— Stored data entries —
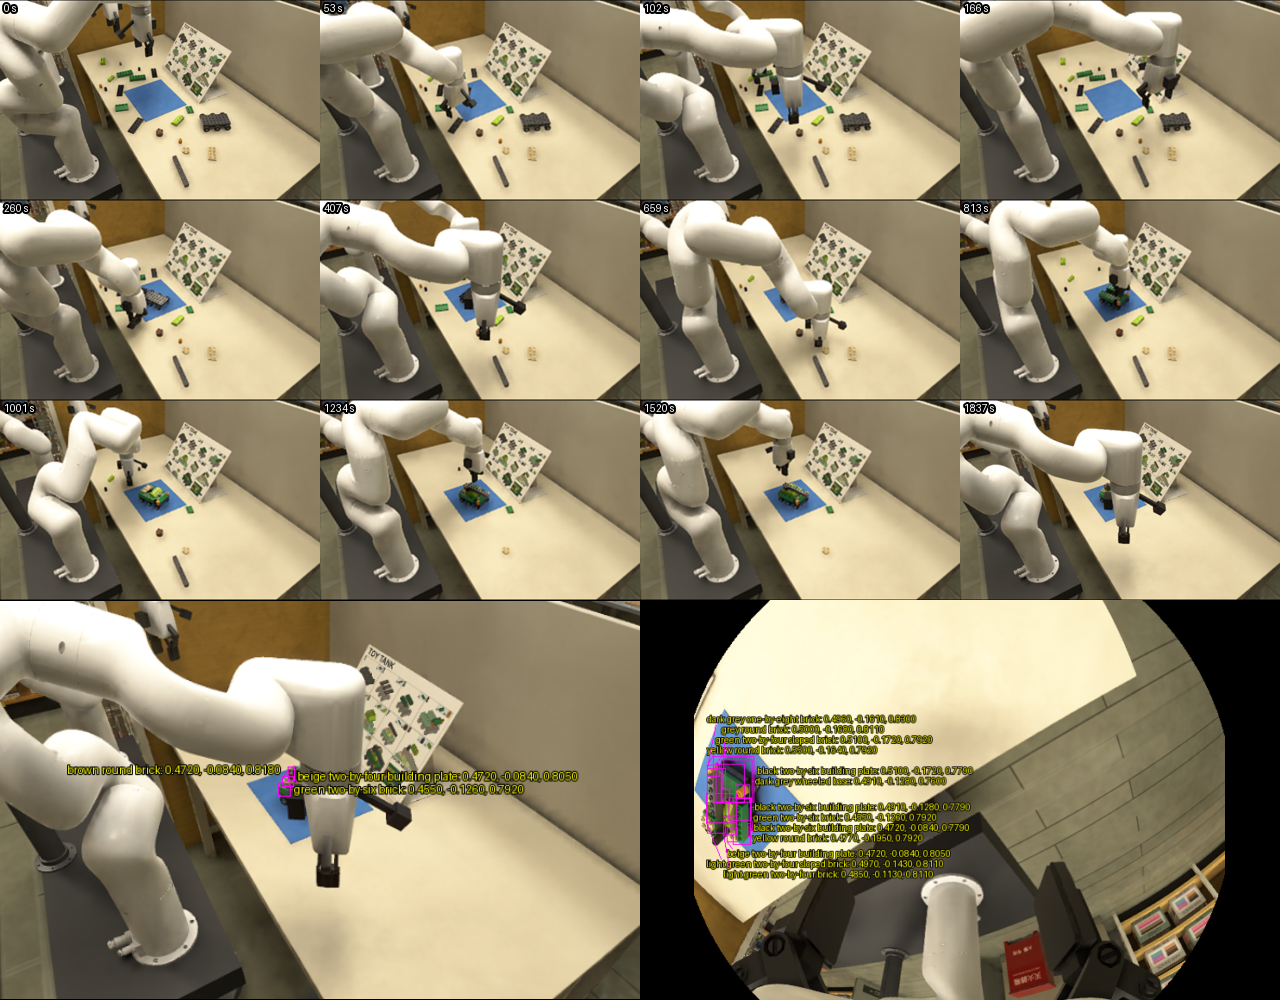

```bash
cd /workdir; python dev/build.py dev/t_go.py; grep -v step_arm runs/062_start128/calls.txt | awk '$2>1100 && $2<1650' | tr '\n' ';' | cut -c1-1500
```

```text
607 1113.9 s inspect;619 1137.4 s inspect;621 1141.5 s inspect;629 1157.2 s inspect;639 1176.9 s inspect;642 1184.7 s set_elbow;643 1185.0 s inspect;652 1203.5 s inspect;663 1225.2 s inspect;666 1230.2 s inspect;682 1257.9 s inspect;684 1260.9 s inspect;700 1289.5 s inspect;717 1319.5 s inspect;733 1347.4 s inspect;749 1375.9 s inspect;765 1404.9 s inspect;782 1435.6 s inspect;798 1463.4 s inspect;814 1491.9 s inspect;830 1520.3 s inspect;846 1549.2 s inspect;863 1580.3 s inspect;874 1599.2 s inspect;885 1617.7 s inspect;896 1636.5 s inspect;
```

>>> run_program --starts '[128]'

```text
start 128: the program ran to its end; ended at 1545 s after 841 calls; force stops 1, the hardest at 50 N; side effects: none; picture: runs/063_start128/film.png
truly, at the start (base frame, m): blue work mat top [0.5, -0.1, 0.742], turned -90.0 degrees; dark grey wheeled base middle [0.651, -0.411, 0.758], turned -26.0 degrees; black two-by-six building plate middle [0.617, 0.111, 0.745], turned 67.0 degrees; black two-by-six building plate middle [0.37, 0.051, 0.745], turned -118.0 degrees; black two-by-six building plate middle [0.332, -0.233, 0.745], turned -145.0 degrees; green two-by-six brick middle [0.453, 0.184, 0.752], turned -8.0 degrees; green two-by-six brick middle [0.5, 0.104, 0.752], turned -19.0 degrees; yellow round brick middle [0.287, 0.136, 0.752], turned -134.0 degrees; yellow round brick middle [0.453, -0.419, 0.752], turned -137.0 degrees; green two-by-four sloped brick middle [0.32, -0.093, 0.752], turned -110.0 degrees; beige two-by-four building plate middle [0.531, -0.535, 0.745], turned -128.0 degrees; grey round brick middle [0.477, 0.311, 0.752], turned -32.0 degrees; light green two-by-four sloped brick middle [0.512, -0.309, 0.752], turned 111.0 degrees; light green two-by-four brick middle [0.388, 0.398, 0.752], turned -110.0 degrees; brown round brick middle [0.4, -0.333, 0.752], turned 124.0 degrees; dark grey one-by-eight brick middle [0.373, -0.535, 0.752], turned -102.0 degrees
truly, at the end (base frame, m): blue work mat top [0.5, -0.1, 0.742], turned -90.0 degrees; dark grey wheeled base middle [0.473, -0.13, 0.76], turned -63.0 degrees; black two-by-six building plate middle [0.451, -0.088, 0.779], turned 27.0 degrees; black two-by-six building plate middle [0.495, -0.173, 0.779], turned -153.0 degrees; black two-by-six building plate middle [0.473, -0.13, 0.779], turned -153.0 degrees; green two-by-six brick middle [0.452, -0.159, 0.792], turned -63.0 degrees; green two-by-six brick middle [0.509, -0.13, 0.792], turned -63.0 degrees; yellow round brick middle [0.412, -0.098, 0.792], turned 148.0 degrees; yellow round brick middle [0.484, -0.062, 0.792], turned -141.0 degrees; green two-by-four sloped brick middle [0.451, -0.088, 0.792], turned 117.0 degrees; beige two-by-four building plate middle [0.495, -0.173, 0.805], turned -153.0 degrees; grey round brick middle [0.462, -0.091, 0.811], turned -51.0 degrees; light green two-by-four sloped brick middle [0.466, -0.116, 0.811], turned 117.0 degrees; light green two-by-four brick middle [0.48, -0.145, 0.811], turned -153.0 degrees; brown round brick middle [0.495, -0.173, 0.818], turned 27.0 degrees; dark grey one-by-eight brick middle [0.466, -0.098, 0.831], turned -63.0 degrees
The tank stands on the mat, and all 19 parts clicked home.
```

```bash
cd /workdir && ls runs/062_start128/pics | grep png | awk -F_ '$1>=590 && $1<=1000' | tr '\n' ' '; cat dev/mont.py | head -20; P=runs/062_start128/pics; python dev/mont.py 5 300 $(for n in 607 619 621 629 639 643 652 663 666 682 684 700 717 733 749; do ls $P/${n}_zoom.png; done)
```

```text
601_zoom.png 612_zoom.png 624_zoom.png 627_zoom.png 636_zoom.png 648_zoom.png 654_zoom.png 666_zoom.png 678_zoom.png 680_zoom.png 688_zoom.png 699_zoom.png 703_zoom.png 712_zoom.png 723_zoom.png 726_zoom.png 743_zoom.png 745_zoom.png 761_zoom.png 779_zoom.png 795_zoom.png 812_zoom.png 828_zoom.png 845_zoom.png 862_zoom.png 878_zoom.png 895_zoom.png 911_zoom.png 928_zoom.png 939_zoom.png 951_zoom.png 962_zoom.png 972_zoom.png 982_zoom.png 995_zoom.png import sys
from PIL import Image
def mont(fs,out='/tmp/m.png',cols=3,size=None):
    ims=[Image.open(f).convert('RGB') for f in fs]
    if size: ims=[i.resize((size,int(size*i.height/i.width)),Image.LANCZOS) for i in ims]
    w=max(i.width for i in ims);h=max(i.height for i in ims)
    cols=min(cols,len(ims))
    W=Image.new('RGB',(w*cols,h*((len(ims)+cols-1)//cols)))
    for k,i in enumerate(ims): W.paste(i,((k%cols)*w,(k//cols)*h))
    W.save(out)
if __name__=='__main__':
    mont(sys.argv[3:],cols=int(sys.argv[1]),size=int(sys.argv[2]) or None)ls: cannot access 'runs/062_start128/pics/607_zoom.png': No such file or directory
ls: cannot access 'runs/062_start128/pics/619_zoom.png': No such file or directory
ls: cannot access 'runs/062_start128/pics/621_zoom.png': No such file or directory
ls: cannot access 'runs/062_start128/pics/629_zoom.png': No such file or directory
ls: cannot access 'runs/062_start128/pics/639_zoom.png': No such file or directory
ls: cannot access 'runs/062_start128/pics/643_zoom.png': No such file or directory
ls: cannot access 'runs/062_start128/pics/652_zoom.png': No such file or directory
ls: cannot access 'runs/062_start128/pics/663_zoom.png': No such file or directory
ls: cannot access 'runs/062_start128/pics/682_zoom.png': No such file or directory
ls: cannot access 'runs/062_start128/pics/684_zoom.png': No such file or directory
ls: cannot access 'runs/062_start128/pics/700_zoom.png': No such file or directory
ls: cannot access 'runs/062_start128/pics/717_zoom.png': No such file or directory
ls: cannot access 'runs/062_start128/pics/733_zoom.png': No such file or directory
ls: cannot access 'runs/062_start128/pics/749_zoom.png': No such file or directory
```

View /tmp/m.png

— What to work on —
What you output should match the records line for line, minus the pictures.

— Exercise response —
```bash
cd /workdir; python dev/build.py dev/t_go.py; grep -v step_arm runs/062_start128/calls.txt | awk '$2>1100 && $2<1650' | tr '\n' ';' | cut -c1-1500
```

```text
607 1113.9 s inspect;619 1137.4 s inspect;621 1141.5 s inspect;629 1157.2 s inspect;639 1176.9 s inspect;642 1184.7 s set_elbow;643 1185.0 s inspect;652 1203.5 s inspect;663 1225.2 s inspect;666 1230.2 s inspect;682 1257.9 s inspect;684 1260.9 s inspect;700 1289.5 s inspect;717 1319.5 s inspect;733 1347.4 s inspect;749 1375.9 s inspect;765 1404.9 s inspect;782 1435.6 s inspect;798 1463.4 s inspect;814 1491.9 s inspect;830 1520.3 s inspect;846 1549.2 s inspect;863 1580.3 s inspect;874 1599.2 s inspect;885 1617.7 s inspect;896 1636.5 s inspect;
```

>>> run_program --starts '[128]'

```text
start 128: the program ran to its end; ended at 1545 s after 841 calls; force stops 1, the hardest at 50 N; side effects: none; picture: runs/063_start128/film.png
truly, at the start (base frame, m): blue work mat top [0.5, -0.1, 0.742], turned -90.0 degrees; dark grey wheeled base middle [0.651, -0.411, 0.758], turned -26.0 degrees; black two-by-six building plate middle [0.617, 0.111, 0.745], turned 67.0 degrees; black two-by-six building plate middle [0.37, 0.051, 0.745], turned -118.0 degrees; black two-by-six building plate middle [0.332, -0.233, 0.745], turned -145.0 degrees; green two-by-six brick middle [0.453, 0.184, 0.752], turned -8.0 degrees; green two-by-six brick middle [0.5, 0.104, 0.752], turned -19.0 degrees; yellow round brick middle [0.287, 0.136, 0.752], turned -134.0 degrees; yellow round brick middle [0.453, -0.419, 0.752], turned -137.0 degrees; green two-by-four sloped brick middle [0.32, -0.093, 0.752], turned -110.0 degrees; beige two-by-four building plate middle [0.531, -0.535, 0.745], turned -128.0 degrees; grey round brick middle [0.477, 0.311, 0.752], turned -32.0 degrees; light green two-by-four sloped brick middle [0.512, -0.309, 0.752], turned 111.0 degrees; light green two-by-four brick middle [0.388, 0.398, 0.752], turned -110.0 degrees; brown round brick middle [0.4, -0.333, 0.752], turned 124.0 degrees; dark grey one-by-eight brick middle [0.373, -0.535, 0.752], turned -102.0 degrees
truly, at the end (base frame, m): blue work mat top [0.5, -0.1, 0.742], turned -90.0 degrees; dark grey wheeled base middle [0.473, -0.13, 0.76], turned -63.0 degrees; black two-by-six building plate middle [0.451, -0.088, 0.779], turned 27.0 degrees; black two-by-six building plate middle [0.495, -0.173, 0.779], turned -153.0 degrees; black two-by-six building plate middle [0.473, -0.13, 0.779], turned -153.0 degrees; green two-by-six brick middle [0.452, -0.159, 0.792], turned -63.0 degrees; green two-by-six brick middle [0.509, -0.13, 0.792], turned -63.0 degrees; yellow round brick middle [0.412, -0.098, 0.792], turned 148.0 degrees; yellow round brick middle [0.484, -0.062, 0.792], turned -141.0 degrees; green two-by-four sloped brick middle [0.451, -0.088, 0.792], turned 117.0 degrees; beige two-by-four building plate middle [0.495, -0.173, 0.805], turned -153.0 degrees; grey round brick middle [0.462, -0.091, 0.811], turned -51.0 degrees; light green two-by-four sloped brick middle [0.466, -0.116, 0.811], turned 117.0 degrees; light green two-by-four brick middle [0.48, -0.145, 0.811], turned -153.0 degrees; brown round brick middle [0.495, -0.173, 0.818], turned 27.0 degrees; dark grey one-by-eight brick middle [0.466, -0.098, 0.831], turned -63.0 degrees
The tank stands on the mat, and all 19 parts clicked home.
```

```bash
cd /workdir && ls runs/062_start128/pics | grep png | awk -F_ '$1>=590 && $1<=1000' | tr '\n' ' '; cat dev/mont.py | head -20; P=runs/062_start128/pics; python dev/mont.py 5 300 $(for n in 607 619 621 629 639 643 652 663 666 682 684 700 717 733 749; do ls $P/${n}_zoom.png; done)
```

```text
601_zoom.png 612_zoom.png 624_zoom.png 627_zoom.png 636_zoom.png 648_zoom.png 654_zoom.png 666_zoom.png 678_zoom.png 680_zoom.png 688_zoom.png 699_zoom.png 703_zoom.png 712_zoom.png 723_zoom.png 726_zoom.png 743_zoom.png 745_zoom.png 761_zoom.png 779_zoom.png 795_zoom.png 812_zoom.png 828_zoom.png 845_zoom.png 862_zoom.png 878_zoom.png 895_zoom.png 911_zoom.png 928_zoom.png 939_zoom.png 951_zoom.png 962_zoom.png 972_zoom.png 982_zoom.png 995_zoom.png import sys
from PIL import Image
def mont(fs,out='/tmp/m.png',cols=3,size=None):
    ims=[Image.open(f).convert('RGB') for f in fs]
    if size: ims=[i.resize((size,int(size*i.height/i.width)),Image.LANCZOS) for i in ims]
    w=max(i.width for i in ims);h=max(i.height for i in ims)
    cols=min(cols,len(ims))
    W=Image.new('RGB',(w*cols,h*((len(ims)+cols-1)//cols)))
    for k,i in enumerate(ims): W.paste(i,((k%cols)*w,(k//cols)*h))
    W.save(out)
if __name__=='__main__':
    mont(sys.argv[3:],cols=int(sys.argv[1]),size=int(sys.argv[2]) or None)ls: cannot access 'runs/062_start128/pics/607_zoom.png': No such file or directory
ls: cannot access 'runs/062_start128/pics/619_zoom.png': No such file or directory
ls: cannot access 'runs/062_start128/pics/621_zoom.png': No such file or directory
ls: cannot access 'runs/062_start128/pics/629_zoom.png': No such file or directory
ls: cannot access 'runs/062_start128/pics/639_zoom.png': No such file or directory
ls: cannot access 'runs/062_start128/pics/643_zoom.png': No such file or directory
ls: cannot access 'runs/062_start128/pics/652_zoom.png': No such file or directory
ls: cannot access 'runs/062_start128/pics/663_zoom.png': No such file or directory
ls: cannot access 'runs/062_start128/pics/682_zoom.png': No such file or directory
ls: cannot access 'runs/062_start128/pics/684_zoom.png': No such file or directory
ls: cannot access 'runs/062_start128/pics/700_zoom.png': No such file or directory
ls: cannot access 'runs/062_start128/pics/717_zoom.png': No such file or directory
ls: cannot access 'runs/062_start128/pics/733_zoom.png': No such file or directory
ls: cannot access 'runs/062_start128/pics/749_zoom.png': No such file or directory
```

View /tmp/m.png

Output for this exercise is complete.